A young student was taking a test at school.  And one of the questions she had to answer was this:  “Upon what do hibernating animals subsist during the winter?”  The little girl thought for a moment and then wrote:  “All winter long, hibernating animals subsist on the hope of a coming spring!”  (ill unlmtd, 292)  Hope is powerful medicine, isn't it?  And as humans we know that hope is mainly what we subsist on.  Hope is vital to living a life that has purpose, direction, and health.
 
But what happens when hope itself fails us?  When our hopes are dashed against the rocks of our life?   When hope breaks our heart?
 
Most of us don't need to look far for stories of hearts broken by hope.   I spent the past two days with my Aunt Louise and her granddaughters and their families.  My Aunt Louise has had her heart broken many times.  She lost her first husband to a heart attack before her older son became a teenager.   She lost her second husband to cancer.  Then, both sons to heart attacks.
 
I know I don't need to tell you how it feels when hope breaks your heart.  Because you have felt it in small ways and large ways.  You prepared well for a test, and failed.  You were psyched for the big game, and somebody fumbled the ball, and the other team made the winning touchdown.   You applied for the job that would finally get you the recognition and the income that you deserve.  Someone you couldn't even stand to be around, got the job instead.  You hoped that someone special would notice you, would feel the same strong attraction for you that you felt for him or her.   But they didn't.    I remember one time as a kid, hoping that under the Christmas tree there would be a microscope.  That was my dream, and one package seemed to be just the right size and weight.  But it was just a knick knack.
 
It doesn't have to have been a big hope to break your heart, but the bigger the hope, the bigger the pain.  “Pablo Molenes hoped against hope in his little village of Macua for a chance to get in to El Norte, the land of promise for poor Mexicans.  A simple dream fired his desire:   a steady job, a decent car to drive, and a place of his own to live in.  His stubborn heart kept him believing that it was possible.
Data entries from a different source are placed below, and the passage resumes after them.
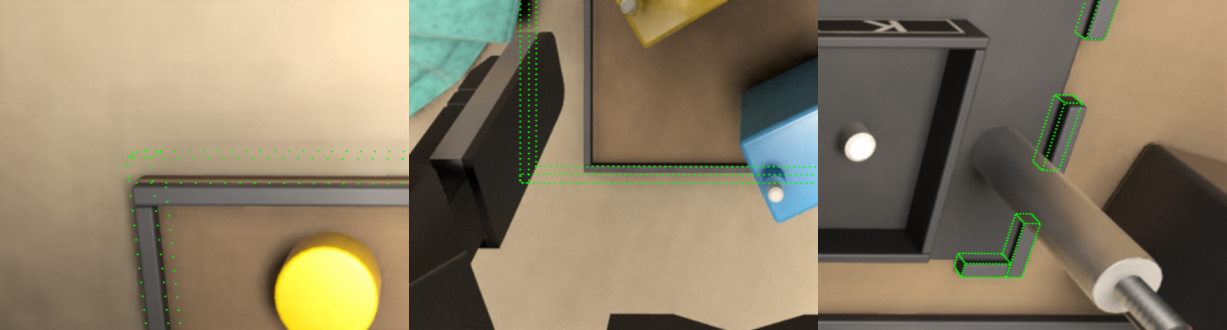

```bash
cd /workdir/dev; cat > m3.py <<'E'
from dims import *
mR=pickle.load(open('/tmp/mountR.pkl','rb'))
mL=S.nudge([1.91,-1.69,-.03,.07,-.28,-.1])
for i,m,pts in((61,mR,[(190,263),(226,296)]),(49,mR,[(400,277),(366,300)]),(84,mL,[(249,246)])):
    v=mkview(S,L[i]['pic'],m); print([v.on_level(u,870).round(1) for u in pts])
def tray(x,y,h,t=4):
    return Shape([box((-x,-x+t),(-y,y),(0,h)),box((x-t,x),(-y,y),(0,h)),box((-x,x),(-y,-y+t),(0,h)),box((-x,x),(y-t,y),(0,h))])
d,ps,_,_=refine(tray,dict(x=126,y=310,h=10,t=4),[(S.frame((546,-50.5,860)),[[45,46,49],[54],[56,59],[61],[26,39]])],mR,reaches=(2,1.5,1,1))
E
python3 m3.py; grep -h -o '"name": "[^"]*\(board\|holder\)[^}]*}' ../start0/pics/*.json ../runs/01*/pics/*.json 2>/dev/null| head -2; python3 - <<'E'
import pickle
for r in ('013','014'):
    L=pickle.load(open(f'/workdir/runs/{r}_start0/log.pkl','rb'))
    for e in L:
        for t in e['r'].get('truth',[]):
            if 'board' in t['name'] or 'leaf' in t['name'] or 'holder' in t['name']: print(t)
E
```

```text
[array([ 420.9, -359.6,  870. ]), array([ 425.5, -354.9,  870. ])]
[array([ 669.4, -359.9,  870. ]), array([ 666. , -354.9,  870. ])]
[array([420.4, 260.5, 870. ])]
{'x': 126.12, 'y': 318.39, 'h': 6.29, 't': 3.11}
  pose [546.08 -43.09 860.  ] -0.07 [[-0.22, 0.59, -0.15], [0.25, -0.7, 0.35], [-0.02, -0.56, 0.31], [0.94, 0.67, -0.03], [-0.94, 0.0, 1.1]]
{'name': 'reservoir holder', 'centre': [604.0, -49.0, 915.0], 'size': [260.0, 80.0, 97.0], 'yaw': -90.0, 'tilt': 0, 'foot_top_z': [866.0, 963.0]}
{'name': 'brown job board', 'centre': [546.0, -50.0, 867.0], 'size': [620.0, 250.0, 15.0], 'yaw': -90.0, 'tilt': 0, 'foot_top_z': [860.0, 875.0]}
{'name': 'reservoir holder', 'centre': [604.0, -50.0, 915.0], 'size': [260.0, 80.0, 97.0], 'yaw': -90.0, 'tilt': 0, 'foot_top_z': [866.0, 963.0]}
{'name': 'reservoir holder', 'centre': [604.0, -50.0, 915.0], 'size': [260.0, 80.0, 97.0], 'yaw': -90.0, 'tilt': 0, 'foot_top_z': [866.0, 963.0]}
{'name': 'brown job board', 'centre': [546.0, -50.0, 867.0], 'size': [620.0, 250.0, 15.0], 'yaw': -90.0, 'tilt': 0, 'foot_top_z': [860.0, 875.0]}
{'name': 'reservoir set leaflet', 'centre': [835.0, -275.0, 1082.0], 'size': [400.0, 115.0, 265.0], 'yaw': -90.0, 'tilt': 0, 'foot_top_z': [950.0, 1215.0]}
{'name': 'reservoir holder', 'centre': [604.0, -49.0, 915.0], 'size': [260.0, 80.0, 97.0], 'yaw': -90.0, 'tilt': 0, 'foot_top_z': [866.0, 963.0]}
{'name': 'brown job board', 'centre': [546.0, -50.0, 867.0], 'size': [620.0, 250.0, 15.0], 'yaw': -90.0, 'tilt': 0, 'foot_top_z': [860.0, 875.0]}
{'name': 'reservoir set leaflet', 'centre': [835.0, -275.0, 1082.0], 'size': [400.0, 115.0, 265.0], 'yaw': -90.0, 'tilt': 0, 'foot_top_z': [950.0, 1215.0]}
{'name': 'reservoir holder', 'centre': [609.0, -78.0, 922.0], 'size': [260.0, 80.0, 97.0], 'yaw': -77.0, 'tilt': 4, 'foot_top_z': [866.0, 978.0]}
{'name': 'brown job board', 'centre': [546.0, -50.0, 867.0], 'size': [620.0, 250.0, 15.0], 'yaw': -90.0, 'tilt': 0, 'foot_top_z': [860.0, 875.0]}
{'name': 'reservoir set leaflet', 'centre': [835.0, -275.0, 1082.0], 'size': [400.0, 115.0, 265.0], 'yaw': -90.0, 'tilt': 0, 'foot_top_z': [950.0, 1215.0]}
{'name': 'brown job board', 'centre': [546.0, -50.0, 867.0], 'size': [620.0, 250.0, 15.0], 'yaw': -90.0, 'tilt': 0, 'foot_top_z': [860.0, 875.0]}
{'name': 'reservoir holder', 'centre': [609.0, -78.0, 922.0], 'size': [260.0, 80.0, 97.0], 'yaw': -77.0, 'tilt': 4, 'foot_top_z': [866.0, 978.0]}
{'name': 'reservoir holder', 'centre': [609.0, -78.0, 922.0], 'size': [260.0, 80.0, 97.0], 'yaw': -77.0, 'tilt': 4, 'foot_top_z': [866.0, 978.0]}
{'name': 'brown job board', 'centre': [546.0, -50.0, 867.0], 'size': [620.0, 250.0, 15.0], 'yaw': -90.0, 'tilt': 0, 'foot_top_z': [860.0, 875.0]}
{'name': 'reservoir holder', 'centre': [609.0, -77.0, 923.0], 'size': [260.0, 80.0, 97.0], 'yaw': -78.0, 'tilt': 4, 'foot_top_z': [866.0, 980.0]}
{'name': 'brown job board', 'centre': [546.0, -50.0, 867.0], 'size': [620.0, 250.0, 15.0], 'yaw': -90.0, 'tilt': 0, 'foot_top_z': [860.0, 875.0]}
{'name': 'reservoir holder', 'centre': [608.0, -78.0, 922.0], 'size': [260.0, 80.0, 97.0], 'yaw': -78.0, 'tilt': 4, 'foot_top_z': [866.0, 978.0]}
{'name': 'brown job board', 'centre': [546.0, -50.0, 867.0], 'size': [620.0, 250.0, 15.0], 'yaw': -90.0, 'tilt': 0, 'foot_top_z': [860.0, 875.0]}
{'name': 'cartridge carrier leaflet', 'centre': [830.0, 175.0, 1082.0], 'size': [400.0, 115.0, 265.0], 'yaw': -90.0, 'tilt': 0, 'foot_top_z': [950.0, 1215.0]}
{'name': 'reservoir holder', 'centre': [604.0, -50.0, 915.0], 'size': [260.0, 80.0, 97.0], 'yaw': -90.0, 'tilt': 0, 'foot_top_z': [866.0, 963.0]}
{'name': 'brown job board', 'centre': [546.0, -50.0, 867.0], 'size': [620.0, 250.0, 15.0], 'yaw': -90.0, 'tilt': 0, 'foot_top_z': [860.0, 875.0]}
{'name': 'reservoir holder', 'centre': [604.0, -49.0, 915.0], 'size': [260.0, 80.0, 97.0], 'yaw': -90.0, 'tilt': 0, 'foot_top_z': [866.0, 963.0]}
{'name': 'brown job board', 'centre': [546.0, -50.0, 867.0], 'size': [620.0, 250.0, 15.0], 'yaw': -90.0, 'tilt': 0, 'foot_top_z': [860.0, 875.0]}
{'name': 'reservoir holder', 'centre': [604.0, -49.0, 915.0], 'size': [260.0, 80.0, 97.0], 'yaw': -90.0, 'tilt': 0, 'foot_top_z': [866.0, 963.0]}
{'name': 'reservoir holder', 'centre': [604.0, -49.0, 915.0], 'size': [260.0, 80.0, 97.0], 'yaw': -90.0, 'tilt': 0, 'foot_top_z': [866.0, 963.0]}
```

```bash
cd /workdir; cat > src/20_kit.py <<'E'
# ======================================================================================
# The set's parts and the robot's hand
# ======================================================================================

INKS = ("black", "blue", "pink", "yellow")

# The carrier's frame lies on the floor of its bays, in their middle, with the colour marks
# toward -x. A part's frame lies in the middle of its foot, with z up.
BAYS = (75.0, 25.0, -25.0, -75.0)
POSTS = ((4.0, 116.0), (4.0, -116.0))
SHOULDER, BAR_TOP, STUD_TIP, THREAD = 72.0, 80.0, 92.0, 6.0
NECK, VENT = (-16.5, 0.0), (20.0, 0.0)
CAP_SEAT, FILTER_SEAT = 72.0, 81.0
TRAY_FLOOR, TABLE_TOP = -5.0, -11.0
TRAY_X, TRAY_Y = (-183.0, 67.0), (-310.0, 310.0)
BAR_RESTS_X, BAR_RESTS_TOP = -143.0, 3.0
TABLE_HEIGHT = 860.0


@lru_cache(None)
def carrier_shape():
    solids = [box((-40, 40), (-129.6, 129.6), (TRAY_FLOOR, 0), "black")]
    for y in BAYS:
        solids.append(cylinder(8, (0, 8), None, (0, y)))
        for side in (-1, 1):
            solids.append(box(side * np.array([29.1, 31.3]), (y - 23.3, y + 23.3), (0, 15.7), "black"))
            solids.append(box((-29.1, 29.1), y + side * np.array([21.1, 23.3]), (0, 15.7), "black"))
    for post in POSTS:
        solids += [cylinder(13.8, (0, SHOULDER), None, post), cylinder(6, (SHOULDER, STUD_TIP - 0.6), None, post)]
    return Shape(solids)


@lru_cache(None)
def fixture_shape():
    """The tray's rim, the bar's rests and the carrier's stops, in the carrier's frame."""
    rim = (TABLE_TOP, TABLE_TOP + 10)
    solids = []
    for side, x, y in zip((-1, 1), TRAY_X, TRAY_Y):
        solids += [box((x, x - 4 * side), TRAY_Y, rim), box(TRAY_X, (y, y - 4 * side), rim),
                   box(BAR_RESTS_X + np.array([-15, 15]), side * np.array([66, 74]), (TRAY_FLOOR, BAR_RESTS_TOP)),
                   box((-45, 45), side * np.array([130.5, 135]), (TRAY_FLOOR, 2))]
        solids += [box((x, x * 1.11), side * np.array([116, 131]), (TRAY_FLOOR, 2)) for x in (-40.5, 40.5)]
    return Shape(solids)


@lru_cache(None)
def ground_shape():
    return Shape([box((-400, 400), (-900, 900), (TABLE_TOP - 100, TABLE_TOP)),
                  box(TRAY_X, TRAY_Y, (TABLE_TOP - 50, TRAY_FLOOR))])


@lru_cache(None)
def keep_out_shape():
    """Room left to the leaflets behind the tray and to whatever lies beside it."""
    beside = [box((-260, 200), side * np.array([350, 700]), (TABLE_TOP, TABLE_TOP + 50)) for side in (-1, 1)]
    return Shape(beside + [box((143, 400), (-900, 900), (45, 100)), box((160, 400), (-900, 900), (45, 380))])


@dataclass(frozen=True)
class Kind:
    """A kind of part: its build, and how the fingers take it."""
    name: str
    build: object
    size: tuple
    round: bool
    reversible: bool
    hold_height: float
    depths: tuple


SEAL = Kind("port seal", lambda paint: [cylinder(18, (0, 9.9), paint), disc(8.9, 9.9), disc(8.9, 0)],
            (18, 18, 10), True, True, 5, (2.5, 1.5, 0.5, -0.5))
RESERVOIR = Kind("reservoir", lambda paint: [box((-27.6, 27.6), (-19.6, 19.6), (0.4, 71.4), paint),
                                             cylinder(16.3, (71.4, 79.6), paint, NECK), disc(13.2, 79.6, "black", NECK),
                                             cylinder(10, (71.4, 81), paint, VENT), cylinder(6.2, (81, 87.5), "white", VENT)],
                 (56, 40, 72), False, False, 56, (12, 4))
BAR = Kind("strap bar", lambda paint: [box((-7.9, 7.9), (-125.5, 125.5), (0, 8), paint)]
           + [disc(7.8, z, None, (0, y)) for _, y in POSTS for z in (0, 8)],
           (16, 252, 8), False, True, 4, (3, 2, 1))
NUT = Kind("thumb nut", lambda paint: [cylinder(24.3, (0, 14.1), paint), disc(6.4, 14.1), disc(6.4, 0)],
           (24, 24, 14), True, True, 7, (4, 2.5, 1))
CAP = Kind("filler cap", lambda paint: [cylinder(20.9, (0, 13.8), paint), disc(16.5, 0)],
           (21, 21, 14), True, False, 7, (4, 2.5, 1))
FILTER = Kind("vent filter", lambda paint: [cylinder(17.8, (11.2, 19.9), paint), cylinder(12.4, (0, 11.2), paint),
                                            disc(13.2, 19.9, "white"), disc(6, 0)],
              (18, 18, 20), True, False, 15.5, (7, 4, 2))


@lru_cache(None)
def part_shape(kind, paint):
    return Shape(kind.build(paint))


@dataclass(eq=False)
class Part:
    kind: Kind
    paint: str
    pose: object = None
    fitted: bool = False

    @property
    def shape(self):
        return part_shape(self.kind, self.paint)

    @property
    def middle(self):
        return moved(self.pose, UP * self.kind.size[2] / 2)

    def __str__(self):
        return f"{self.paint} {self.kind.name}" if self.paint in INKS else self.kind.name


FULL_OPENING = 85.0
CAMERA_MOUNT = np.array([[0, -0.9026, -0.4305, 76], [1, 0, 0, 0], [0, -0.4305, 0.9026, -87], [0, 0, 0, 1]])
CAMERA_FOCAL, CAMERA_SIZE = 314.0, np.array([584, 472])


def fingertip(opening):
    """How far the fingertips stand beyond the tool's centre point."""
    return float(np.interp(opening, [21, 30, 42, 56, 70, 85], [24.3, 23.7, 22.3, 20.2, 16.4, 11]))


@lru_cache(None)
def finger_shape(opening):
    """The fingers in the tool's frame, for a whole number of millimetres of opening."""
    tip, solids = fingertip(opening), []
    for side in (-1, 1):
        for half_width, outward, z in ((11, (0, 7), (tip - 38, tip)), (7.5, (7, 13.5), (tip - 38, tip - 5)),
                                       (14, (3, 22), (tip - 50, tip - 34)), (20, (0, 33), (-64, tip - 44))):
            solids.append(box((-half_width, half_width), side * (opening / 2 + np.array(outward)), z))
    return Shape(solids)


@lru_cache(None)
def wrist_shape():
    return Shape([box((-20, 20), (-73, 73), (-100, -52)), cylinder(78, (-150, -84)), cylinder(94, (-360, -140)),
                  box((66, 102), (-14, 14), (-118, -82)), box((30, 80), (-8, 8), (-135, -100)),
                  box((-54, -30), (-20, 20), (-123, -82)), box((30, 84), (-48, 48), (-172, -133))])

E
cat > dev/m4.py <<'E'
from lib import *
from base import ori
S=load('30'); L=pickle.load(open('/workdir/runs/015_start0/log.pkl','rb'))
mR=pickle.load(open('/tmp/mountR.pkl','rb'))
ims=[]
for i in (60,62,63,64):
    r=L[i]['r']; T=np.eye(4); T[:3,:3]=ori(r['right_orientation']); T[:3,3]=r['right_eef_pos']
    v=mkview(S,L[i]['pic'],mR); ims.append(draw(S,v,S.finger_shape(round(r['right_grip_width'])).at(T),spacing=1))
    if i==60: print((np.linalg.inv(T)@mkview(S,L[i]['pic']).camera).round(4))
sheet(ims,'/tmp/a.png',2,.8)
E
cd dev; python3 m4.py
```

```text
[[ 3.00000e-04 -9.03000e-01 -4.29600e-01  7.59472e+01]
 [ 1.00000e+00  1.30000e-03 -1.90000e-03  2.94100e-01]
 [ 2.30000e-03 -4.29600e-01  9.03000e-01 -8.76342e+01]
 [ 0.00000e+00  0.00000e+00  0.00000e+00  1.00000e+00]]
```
“In the year 1991, he put his total fortune, sixty dollars, into the hands of body smugglers who strapped him to the axle of a station wagon and drove him across the border.  He arrived in Los Angeles.  He was proud.  Took no food stamps.  Accepted no welfare.  Violated no laws.  He found a yard job that paid him in cash, slept on the floor in his sister's apartment, and after living in this luxury for six months, he was sure that his brightest dream had come true.
 
“Then the earth quaked.  The apartment house he lived in collapsed.  Pablo's sister was killed.  He took to the park and hung out there, too stunned to go to work.  Police officers questioned him and reported him to the immigration service.  The service sent him back to Macua.  Pablo no longer hopes to go back to the land of the earthquake.”  (Smedes, Standing on the Promises, 57-58)
What we discover when hope breaks our heart, is that many of our hopes have been false hopes—or misdirected hopes. Lewis Smedes says there are at least five kinds of false hope.  One of those comes through lying promises.   This is like the con artist who calls up elderly people on the telephone and says that he has a way to make their future secure, and they just need to take their bank account, empty it out and give him the money, he'll take care of the rest.  Stated so baldly, it hardly seems like anyone could possibly fall for it, but these guys are really smooth.   And many people have placed their hopes in things that turn out to be empty promises.
A second way that hope becomes false is when we use hope as an escape from responsibility.   This is the kind of thing that happens when someone fritters away his or her investments, and then buys a lottery ticket in hopes that a bit of magic will happen to lift the person out of the self-created mess.  Smedes describes these as people who “flounder into a sinkhole of avoidable trouble and sweetly set their hopes on an odd-job god who they expect will drop whatever he is doing and rush to their rescue.”  (51) But hope is not an escape from responsibility.

Then a very common sort of false hope comes to be when we pin our hope on things that cannot give us what we hope for.    At the heart of every hope is the very basic hope for happiness and contentment.    Many false prophets of hope promise us that if we buy their product, happiness will be the result.  A woman has a face lift because she thinks this will make her look younger and if she looks younger she will find happiness.   A teenager buys the brand of toothpaste or mouthwash prescribed by the TV ads, in hopes that brighter teeth and clean breath will be an aphrodisiac.    A young couple having problems in their marriage hope that having a baby will bring them closer.    together. But the product doesn't deliver the contentment that was hoped for.   It was never meant to.
Another kind of false hope is hope that bad things will happen to someone else.    For instance, hope that a classmate will get worse grades than you, so that you look better.  Or hopes that your competitor in business will have a financial setback so that you can corner the market.  Anytime we hope for bad things to happen to someone else, we are turning hope inside out and making it into something evil and spiteful.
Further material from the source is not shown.